Every little girl's dream.
Dad, 32. Me, 8.
And perhaps I won't tell any father stories. Not because the current version of my father would probably be horrified that I was telling strangers on the internet personal stories about his life. But because it's hard to find something funny to say about a recovering alcoholic who left when I was two, took me on a week long vacation to his sister's house in Truckee that I look back on as his failed suicide note, disappeared for a number of years during my high school years, and now thinks that we're somehow good friends. Although when he started freaking out and becoming increasingly paranoid about Y2K, it got a little bit funny!
Father: "We've got enough food and room in the house if you want to hunker down in bunker town with us.
Me: "Um, no thanks. I've got a costume party to go to in Seattle where everyone will be dressing like aliens and awaiting the mother ship as it descends. We figure it'll be arriving in Seattle because they probably think the Space Needle is one of our escape vehicles."
Father: "You're leaving your house? And going out of town? Do you realize how many things are controlled by computers? You won't be able to pump gas to get back home. Truckers won't be able to deliver food. The freeways will be packed with people fleeing the food riots of the cities! It's going to be complete chaos and pandemonium."
Me: "Yeah, well, it's going to be a great party. Do you think this hole is big enough to store your barrel full of guns and ammunition? I've got to go ready for the trip."
The man in the picture above was about a decade removed from Vietnam. That man once told me if the country ever goes to war again and they have another draft, he would personally drive me to Canada. The man he is now believed the Middle East should have been turned into a parking lot after 9/11. He watches Fox News constantly. He lost a shitload of money in the stock market and yet continues to believe in it and invest in it and support it. But I guess he's still chasing the retired millionaire lifestyle he sees all of his old Intel co-workers living because they didn't continually sell their Intel stock to subsidize their weekend blackouts.
The man he is now thinks he's a rebel but he was just a corporate, middle-management tool who was spit out by the machine and forced into early retirement because he was costing the system too much. Now he sits around without his teeth, drinking coffee and smoking, while telling fart jokes and turning every statement into a sexual innuendo. Especially funny to him is when he does this with his ten year old granddaughter (my niece! Not my child! None of those parasites for me!).
When I hear Nick Cave's The Weeping Song or Faster Pussycat's House of Pain or, I guess because it's probably expected and cliche, Chapin's Cats in the Cradle, I think of him.
I suppose we have a better relationship than Kassidy Sage and her immortal, mass murderer father Vandal.

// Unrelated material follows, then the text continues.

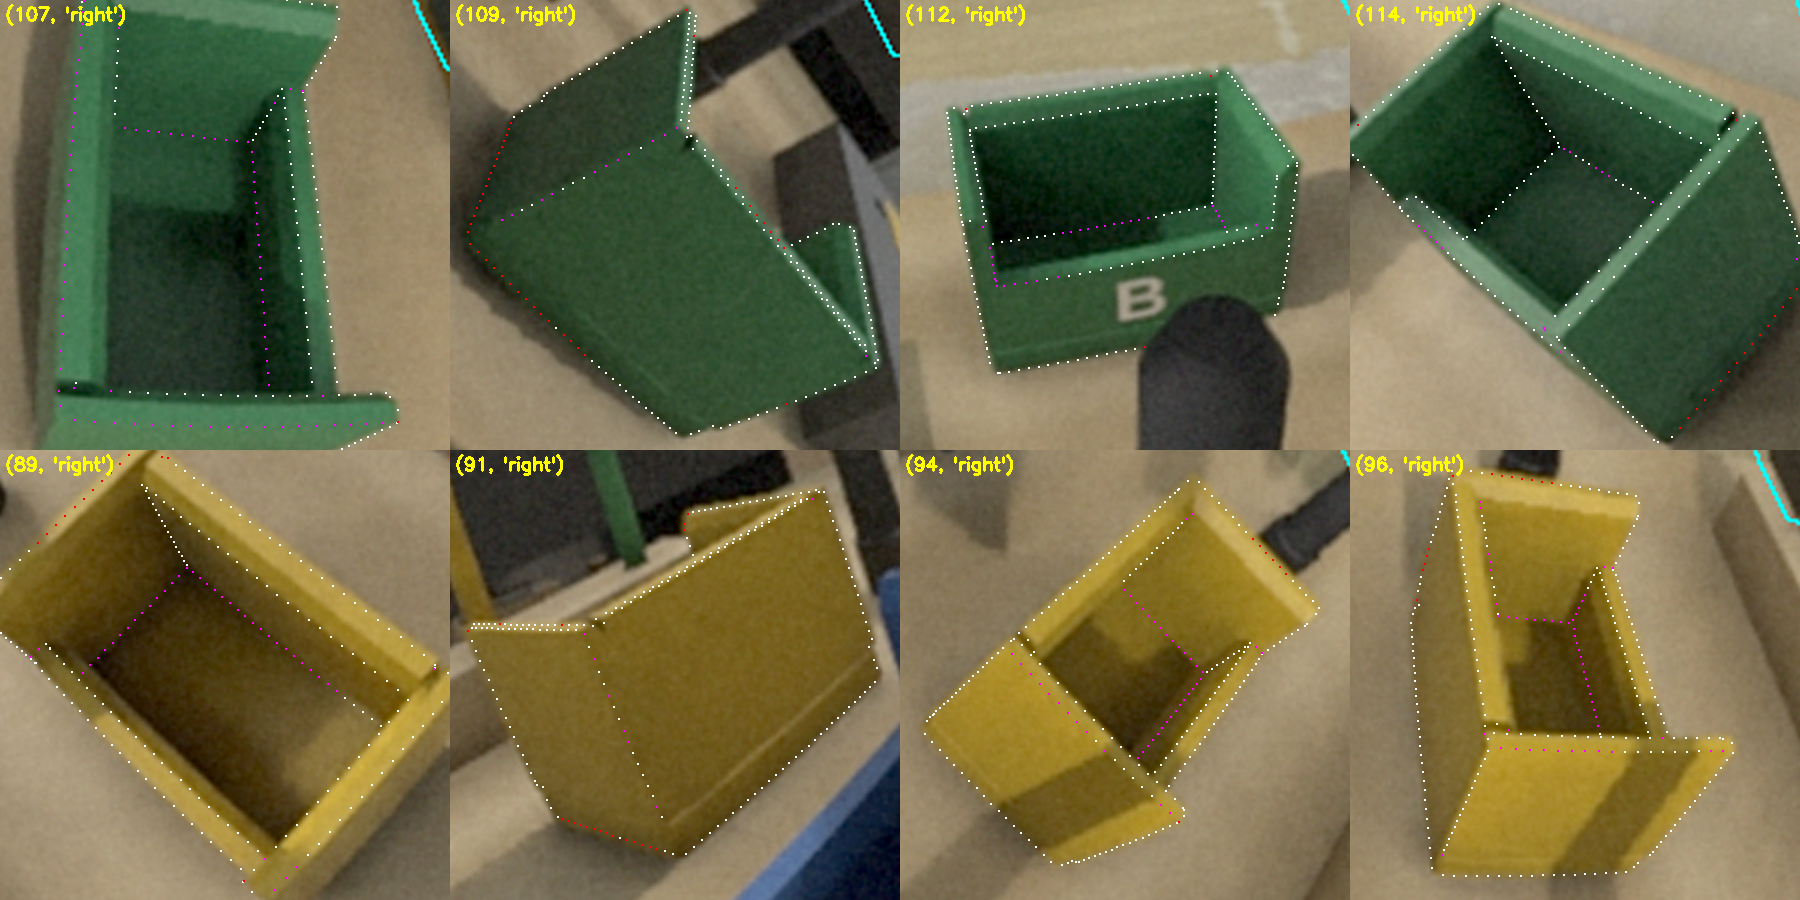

Although I think it might be a toss-up whether this relationship, the one where he thinks we're good friends and I, more and more, find myself seeing him less as a friend and more of the man who abandoned me and doesn't deserve my friendship in his later years, or the one with the immortal killing machine father is better.
This issue of Savage begins with a scene nearly identical to the one that begin last issue. But instead of little Kass Savage running home from school to find her mother in tears and her life ripped asunder, it's little killer Swan running home from school to find his mother in tears because her husband has just been killed by Vandal Savage. This is the same day.
Let it go, Swan! Let it go!
Get it?! His father is named after Adam West and Burt Ward!
Fisticuffs ensue. The Swan says his father was a genius and he blames all of the killing he had to do to get Vandal here on Vandal. Vandal says he's known geniuses and his father was, maybe, merely intelligent at best. And Vandal suggests that all of the Swans murders not be laid upon himself but upon the man that actually committed them since the Swan could have thought up many other ways to enact his vengeance. But in the end, when The Swan has Vandal down and decides to see if Vandal can be killed once and for all, Kass saves her father's immortal life by taking the Swan's mortal one.
I predict Savage will simply laugh at this and leave.
What if he's like the Greek Gods in Wonder Woman and can be killed by family?
And then he vomits up the keys to his restraints. Ta da!